A Short Timeline of Tax Law of the USA, Part 1
W. Marc Gilfillan, CPA, NC, individual and business CPA and Tax expert, shares about the history of taxes…
Between 1868 until 1913, almost 90% of the national government’s income was derived from taxes on whiskey and tobacco. During the Civil War there was a brief income tax, but it was not until 1913 that the 16th Amendment permitted Congress to tax incomes “from whatever sources attained.” The first 1040’s were due on March 1, 1914. There wasn’t any money withheld from paychecks and none was sent in with the return. Each taxpayer’s computations were checked by IRS field agents and a bill sent to the taxpayer on June 1st.
1766 - Leaders of the colonies got together to extinguish British taxes under the Stamp Act. The Stamp Act Congress, which it was named, marked the beginning of the American independence movement and the beginning of the United States.
1782 - The first Congress under the Articles of Confederation met. This Congress didn’t have any ability to tax the people.
1789 - America gave a new Congress taxing powers. Without taxing powers, the first Congress of the U.S. barely lasted seven years before being declared a failure; the 2nd Congress, granted taxing powers, is currently functioning after almost 300 years. If you are feeling the pressure with today’s taxes, call a CPA for Tax Preparation in Raleigh, NC for all your tax-related needs!

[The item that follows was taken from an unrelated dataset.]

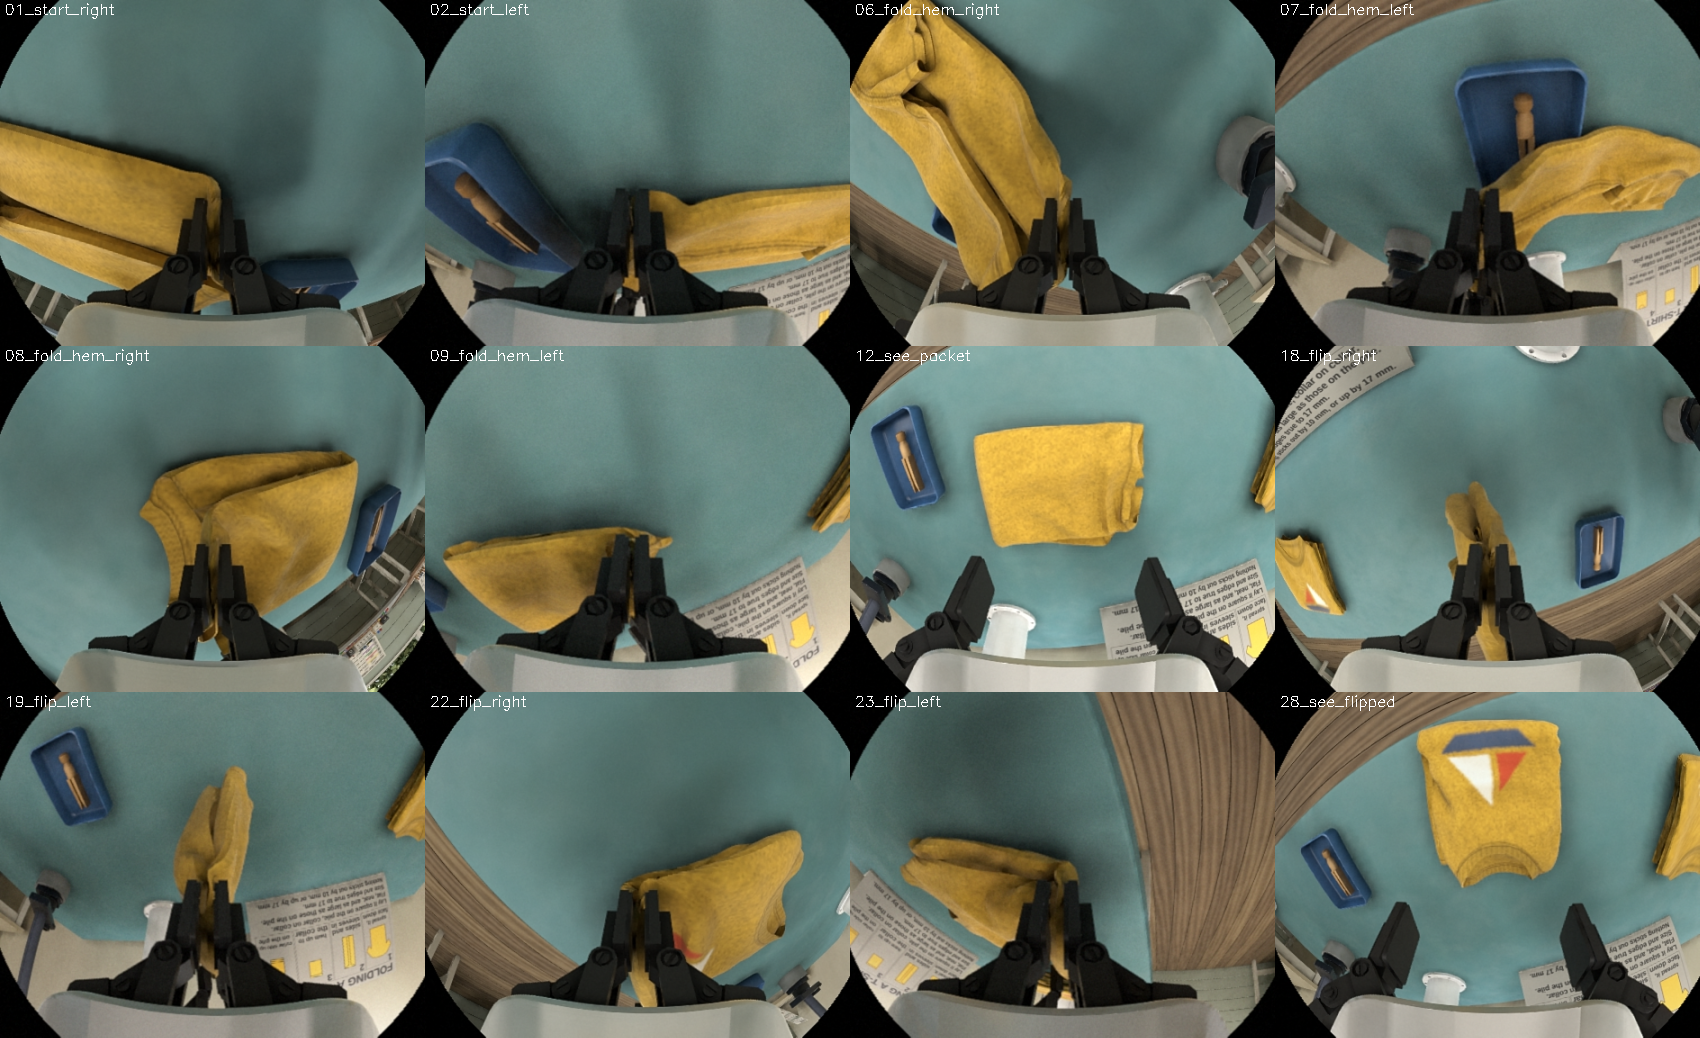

1792 - Alexander Hamilton persuades Congress into passing an excise tax on whiskey to increase revenue and steady the increase in drinking. In the western frontier alcohol was the traditional mode of exchange, and the twenty-five percent tax was a bit difficult to deal with. By 1794 the area was in open revolt. The forerunner of the Internal Revenue Service was spawned to enforce the tax. Go here if you want help from a modern-day CPA firm in Raleigh, NC.
1832 - The national debt that remained after the Revolutionary War and the War of 1812 is paid off. The South does not see any reason to continue high import taxes that increase prices for Southern consumers and promote industrial monopolies in the North.
1850 - John C. Calhoun of South Carolina warns Congress that the South could leave the Union because heavy taxation of the South increased funds that were spent in the North, creating a massive change in money from the South to the North.